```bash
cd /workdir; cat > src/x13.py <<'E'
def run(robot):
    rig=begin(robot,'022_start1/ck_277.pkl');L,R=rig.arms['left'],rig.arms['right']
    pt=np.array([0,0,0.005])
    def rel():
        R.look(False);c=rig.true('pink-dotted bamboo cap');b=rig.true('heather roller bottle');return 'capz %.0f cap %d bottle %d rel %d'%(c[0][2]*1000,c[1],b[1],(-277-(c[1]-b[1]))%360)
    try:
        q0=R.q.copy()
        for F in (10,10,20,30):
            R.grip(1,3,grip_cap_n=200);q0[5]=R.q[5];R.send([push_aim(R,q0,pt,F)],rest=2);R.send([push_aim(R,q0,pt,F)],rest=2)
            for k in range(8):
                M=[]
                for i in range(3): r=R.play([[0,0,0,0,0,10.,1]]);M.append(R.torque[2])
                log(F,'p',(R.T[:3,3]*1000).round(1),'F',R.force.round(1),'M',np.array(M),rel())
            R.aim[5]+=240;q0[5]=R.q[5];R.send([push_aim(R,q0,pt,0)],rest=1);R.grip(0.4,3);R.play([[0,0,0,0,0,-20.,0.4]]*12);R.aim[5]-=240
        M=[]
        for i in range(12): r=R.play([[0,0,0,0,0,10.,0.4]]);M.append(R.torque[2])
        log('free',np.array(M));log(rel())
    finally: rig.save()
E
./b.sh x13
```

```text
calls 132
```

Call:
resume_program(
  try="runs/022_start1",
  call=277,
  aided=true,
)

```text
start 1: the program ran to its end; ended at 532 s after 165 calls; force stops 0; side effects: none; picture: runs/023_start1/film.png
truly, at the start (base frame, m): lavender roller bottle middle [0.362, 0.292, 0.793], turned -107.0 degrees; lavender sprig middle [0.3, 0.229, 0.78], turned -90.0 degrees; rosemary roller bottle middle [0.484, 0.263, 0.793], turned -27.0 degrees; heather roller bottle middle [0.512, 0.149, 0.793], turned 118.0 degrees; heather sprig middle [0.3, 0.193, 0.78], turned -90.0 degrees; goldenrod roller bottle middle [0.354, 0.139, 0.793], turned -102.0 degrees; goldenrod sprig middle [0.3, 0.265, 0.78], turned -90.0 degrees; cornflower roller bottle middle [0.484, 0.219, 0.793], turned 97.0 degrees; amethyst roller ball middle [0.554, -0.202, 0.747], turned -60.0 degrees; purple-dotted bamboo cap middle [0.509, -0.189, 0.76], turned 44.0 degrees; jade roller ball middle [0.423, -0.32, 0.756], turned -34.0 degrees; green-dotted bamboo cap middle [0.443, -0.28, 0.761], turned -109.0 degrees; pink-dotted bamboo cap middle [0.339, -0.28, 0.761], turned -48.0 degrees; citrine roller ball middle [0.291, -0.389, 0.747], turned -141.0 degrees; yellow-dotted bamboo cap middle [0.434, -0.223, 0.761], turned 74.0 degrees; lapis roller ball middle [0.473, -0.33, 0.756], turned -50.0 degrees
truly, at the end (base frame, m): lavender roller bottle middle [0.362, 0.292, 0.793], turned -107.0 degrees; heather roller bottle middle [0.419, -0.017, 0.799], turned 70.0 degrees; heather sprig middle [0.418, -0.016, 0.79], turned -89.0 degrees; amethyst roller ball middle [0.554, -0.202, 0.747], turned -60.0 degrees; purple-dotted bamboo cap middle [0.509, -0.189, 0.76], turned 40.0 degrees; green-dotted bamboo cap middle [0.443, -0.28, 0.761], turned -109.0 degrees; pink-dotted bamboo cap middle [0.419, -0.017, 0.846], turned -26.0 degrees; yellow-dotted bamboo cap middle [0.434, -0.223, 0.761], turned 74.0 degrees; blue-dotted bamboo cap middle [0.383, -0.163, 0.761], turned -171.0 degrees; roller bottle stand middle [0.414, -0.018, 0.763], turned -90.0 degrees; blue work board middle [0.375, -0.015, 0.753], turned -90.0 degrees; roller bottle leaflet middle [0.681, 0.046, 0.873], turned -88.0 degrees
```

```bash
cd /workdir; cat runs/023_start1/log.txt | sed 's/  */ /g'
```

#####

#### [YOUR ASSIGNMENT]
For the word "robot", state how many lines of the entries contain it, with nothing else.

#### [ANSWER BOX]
2